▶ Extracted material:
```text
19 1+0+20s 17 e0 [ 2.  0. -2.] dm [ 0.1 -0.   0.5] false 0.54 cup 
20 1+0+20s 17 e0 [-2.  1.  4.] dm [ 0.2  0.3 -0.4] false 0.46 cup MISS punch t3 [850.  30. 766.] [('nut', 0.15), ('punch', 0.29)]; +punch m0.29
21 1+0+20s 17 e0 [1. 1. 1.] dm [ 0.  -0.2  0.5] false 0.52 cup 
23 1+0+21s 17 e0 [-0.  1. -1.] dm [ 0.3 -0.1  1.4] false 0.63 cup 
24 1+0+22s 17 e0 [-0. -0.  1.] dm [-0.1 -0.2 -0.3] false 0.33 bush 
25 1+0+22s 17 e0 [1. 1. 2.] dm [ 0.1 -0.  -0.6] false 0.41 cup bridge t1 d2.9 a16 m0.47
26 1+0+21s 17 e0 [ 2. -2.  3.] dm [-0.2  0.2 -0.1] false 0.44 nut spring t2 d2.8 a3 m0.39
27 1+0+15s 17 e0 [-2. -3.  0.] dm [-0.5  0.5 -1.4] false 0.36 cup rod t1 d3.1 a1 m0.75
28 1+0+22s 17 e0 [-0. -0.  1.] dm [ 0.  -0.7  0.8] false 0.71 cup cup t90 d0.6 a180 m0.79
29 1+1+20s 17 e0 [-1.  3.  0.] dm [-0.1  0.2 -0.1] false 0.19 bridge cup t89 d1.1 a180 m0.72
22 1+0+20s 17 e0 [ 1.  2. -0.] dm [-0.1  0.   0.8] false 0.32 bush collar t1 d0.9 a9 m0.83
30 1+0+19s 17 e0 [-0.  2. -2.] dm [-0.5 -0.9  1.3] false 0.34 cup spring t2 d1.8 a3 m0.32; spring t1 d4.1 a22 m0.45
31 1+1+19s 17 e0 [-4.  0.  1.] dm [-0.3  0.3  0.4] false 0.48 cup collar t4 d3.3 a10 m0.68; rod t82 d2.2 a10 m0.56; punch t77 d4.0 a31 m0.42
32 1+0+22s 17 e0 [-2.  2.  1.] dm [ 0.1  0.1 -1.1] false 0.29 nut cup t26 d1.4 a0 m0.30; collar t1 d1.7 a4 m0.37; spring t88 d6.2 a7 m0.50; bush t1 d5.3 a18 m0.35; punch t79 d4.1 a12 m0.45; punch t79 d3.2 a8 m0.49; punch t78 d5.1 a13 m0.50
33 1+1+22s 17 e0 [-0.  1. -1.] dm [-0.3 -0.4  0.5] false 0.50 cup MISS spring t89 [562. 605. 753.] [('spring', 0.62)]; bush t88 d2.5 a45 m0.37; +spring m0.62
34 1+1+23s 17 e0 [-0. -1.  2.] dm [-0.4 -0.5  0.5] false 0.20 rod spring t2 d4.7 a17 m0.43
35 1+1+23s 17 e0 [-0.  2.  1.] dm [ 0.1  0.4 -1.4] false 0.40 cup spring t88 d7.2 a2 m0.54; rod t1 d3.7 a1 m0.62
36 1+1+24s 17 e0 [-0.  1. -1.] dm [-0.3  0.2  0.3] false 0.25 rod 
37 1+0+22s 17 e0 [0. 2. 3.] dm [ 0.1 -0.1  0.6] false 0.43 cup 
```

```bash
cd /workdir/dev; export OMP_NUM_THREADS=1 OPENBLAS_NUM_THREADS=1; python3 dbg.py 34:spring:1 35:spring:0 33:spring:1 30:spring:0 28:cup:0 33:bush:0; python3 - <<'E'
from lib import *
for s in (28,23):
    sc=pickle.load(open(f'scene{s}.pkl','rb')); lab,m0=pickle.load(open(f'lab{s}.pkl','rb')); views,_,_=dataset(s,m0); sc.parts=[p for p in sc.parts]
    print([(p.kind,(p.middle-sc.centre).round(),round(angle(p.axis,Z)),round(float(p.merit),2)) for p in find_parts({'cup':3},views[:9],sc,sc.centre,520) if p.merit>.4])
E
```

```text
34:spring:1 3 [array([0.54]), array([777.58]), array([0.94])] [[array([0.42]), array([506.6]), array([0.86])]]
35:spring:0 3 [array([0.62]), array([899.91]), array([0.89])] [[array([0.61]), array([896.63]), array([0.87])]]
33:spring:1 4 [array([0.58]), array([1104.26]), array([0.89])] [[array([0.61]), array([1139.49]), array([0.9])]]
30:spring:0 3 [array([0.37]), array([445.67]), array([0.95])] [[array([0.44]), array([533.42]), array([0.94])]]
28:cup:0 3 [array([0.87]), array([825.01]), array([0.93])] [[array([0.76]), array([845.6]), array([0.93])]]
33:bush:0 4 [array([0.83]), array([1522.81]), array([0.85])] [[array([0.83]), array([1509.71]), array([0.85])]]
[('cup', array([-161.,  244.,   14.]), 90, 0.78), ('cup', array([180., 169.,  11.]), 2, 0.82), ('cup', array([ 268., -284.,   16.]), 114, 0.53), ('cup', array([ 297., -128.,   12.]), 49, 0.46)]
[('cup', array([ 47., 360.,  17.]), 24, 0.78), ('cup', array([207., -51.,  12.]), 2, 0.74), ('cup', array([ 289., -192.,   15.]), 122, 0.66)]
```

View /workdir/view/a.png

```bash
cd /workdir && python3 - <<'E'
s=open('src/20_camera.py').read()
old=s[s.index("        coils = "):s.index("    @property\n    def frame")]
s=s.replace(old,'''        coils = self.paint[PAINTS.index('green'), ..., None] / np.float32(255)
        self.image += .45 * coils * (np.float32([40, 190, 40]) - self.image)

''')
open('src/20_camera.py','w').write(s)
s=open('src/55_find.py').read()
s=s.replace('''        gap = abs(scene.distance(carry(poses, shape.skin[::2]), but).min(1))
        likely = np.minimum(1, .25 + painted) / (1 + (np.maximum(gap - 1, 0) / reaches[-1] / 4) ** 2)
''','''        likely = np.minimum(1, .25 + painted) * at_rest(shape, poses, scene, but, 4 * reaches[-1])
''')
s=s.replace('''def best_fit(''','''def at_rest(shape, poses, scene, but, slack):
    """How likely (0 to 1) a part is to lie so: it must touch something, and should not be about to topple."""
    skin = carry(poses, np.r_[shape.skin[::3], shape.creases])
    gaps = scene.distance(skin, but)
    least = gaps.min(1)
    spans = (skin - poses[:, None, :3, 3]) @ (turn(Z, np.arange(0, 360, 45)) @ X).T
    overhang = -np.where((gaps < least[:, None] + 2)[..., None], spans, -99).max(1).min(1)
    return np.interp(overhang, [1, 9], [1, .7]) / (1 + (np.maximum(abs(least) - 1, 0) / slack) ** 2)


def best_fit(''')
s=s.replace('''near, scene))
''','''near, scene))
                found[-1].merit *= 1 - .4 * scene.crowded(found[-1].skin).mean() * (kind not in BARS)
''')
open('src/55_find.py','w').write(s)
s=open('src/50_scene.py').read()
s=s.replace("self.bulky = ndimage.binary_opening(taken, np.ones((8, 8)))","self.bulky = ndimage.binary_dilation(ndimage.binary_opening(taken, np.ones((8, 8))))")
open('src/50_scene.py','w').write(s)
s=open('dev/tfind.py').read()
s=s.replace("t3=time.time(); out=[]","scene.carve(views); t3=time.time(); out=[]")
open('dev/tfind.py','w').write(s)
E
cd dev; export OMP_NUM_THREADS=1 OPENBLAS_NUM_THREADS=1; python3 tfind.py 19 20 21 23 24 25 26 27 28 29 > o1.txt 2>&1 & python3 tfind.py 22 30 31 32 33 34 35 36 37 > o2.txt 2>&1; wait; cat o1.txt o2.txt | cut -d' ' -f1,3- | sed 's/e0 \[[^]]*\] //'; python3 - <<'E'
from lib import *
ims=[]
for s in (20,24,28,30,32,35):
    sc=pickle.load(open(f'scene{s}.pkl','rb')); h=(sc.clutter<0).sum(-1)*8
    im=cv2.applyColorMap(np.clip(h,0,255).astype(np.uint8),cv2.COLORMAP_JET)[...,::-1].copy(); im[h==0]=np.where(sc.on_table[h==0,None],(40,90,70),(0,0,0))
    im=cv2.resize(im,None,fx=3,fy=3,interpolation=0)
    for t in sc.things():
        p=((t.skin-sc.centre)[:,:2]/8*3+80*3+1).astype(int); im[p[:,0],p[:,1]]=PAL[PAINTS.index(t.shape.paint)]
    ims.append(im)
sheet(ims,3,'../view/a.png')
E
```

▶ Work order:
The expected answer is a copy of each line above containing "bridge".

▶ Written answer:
25 1+0+22s 17 e0 [1. 1. 2.] dm [ 0.1 -0.  -0.6] false 0.41 cup bridge t1 d2.9 a16 m0.47
29 1+1+20s 17 e0 [-1.  3.  0.] dm [-0.1  0.2 -0.1] false 0.19 bridge cup t89 d1.1 a180 m0.72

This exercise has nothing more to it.